Over the years that I have been lucky enough to attend this interesting and informative conference, I’ve noticed two things:

  • The lack of people with spinal cord injury in attendance
  • No power chair users – anywhere!

As I listened and watched presentation after presentation, I saw plenty of graphs, pictures of the spine, photographs of the odd young person in a manual wheelchair, but there seemed to be a whole raft of people missing.  Where were the people who walk?  What about people who use a ventilator and older people?

I spoke to many organisations, like Back Up, doing fantastic work on the ground in countries like Sweden, Greece, France and Norway; but the answer was always the same.  People with high level injuries don’t want to use our services, or it’s too complicated to include people with these needs, or too expensive – or all of the above.

At Back Up, I’m proud to say we always prioritise people who are most likely to struggle to get the support they need. 

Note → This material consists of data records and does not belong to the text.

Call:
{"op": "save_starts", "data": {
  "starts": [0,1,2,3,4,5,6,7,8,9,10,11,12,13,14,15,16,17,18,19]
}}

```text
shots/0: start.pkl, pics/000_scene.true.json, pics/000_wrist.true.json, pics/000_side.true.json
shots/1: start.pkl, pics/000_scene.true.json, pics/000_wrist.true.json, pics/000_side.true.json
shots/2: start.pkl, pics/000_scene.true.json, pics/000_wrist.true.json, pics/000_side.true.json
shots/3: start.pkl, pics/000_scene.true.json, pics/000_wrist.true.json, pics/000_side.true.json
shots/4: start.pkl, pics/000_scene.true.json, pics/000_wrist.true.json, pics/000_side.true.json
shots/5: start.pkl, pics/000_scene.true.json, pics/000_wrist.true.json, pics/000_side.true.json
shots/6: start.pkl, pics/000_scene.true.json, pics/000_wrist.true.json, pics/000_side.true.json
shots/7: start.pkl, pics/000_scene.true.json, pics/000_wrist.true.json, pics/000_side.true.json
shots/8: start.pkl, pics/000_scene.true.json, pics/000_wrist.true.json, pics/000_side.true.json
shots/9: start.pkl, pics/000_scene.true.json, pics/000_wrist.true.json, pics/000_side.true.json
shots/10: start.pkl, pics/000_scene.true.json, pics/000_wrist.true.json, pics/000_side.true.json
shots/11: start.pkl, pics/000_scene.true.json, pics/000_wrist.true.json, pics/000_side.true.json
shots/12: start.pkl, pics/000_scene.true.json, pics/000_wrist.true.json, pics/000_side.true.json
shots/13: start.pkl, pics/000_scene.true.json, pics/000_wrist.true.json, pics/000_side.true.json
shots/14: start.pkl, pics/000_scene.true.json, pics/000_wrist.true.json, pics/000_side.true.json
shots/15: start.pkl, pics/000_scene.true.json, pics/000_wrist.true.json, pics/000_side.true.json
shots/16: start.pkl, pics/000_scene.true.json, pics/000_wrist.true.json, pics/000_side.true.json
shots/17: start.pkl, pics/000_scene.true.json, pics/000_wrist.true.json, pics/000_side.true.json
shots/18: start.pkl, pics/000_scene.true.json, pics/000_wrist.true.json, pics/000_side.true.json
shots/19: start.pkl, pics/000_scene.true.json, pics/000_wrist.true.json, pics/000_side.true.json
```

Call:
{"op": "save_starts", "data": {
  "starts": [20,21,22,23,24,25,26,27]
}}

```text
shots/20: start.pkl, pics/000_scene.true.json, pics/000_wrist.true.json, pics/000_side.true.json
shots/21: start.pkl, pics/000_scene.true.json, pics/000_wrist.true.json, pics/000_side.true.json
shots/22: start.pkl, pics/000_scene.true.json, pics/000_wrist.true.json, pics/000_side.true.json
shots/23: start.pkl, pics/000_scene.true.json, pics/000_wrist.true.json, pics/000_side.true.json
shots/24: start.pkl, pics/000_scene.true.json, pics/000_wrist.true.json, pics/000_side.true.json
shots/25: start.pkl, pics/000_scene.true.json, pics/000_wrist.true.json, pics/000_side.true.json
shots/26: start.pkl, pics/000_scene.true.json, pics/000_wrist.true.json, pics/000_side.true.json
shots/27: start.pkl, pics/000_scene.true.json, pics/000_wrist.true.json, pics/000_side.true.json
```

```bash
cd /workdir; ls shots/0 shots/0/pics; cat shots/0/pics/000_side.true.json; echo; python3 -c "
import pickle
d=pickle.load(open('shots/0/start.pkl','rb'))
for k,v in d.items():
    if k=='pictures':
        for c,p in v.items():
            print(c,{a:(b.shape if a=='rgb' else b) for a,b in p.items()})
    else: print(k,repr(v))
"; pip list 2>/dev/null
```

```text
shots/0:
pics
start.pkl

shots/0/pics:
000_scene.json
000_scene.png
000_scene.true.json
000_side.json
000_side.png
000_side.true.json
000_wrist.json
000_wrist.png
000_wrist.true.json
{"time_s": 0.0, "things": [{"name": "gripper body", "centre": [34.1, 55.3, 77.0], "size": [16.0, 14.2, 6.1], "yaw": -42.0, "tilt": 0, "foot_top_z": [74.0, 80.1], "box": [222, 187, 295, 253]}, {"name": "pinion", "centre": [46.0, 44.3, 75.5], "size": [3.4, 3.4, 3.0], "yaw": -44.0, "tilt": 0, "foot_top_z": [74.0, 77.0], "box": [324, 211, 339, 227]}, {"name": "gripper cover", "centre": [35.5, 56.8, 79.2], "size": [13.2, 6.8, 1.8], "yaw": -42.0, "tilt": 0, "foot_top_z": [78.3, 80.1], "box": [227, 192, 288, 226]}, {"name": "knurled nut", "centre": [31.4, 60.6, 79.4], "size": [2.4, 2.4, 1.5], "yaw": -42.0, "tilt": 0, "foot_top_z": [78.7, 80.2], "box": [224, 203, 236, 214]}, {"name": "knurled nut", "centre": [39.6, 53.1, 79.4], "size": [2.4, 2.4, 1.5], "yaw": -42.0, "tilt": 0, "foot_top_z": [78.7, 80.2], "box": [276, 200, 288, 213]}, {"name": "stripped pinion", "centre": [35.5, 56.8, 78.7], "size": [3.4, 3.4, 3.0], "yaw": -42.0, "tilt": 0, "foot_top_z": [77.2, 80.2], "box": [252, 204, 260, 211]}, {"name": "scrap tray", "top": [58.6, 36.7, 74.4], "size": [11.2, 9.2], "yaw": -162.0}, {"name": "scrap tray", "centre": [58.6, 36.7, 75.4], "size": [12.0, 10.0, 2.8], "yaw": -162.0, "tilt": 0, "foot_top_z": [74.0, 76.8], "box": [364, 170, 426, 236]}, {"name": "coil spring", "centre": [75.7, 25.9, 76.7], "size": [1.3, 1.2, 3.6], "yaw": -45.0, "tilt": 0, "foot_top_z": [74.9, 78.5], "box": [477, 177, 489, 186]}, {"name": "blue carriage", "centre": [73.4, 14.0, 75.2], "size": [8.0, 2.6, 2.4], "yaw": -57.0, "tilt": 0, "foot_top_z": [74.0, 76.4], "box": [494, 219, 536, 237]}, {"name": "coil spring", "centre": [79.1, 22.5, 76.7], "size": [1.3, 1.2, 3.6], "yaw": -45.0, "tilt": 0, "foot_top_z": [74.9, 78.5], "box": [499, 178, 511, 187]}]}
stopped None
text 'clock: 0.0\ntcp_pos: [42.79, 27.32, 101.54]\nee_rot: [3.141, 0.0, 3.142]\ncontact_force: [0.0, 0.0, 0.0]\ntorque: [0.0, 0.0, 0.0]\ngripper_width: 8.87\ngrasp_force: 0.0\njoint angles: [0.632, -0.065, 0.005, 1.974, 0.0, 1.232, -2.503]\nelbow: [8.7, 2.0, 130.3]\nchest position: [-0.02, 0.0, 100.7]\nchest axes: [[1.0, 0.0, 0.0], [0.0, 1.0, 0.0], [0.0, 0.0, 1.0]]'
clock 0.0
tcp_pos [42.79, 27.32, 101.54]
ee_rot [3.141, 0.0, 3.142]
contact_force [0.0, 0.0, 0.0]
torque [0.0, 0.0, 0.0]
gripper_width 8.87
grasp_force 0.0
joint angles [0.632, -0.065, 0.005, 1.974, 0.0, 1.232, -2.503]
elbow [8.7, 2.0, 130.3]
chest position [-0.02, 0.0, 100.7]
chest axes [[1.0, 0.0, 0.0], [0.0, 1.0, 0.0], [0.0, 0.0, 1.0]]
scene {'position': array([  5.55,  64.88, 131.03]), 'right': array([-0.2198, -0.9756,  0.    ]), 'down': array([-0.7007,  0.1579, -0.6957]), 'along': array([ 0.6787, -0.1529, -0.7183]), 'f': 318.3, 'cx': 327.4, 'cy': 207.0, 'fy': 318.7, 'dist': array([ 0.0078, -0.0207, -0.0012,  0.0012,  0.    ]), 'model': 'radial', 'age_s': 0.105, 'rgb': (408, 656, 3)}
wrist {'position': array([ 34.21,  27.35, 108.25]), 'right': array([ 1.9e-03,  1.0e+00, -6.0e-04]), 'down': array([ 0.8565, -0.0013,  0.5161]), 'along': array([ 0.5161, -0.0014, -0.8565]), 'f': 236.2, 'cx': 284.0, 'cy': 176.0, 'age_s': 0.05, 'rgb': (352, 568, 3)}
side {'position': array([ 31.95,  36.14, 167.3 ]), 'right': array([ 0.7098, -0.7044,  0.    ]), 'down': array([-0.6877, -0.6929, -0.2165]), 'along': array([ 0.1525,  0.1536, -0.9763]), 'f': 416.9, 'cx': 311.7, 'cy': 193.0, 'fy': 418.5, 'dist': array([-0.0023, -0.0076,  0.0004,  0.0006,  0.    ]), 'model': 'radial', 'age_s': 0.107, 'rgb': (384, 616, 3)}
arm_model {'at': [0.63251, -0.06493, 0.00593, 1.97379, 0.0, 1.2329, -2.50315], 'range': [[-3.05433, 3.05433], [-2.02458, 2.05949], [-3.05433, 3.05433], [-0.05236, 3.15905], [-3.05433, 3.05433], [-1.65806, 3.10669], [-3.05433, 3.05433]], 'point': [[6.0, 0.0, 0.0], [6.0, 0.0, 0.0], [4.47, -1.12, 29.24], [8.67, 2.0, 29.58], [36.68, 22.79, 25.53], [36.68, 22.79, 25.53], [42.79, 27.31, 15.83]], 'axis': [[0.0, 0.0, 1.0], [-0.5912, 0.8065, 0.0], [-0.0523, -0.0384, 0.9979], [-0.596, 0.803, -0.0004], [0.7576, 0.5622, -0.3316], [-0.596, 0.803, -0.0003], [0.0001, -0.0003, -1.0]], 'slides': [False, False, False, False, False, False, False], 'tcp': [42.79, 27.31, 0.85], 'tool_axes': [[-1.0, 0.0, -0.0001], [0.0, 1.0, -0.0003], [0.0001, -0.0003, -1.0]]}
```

This means that if you have a spinal cord injury and you use a power chair, or have high care needs, we will go the extra mile to ensure you are properly included.  You want to go skiing? We have courses for people with all levels of injury. What If need help going back to school?  We’ll be there to help you make that transition. What if you don’t use a wheelchair and can walk? We have someone you can talk to in a similar situation.  We pride ourselves on being an organisation for everyone affected by spinal cord injury. And if we can’t provide support, who will? We need to set the standard for others to follow.

And so, our plan for someone with a high level injury to present at ISCOS was formed.  We had a false start in 2015, when our presentation wasn’t accepted. But in 2016 we got the thumbs up to present and Will Clark accepted the challenge on our behalf.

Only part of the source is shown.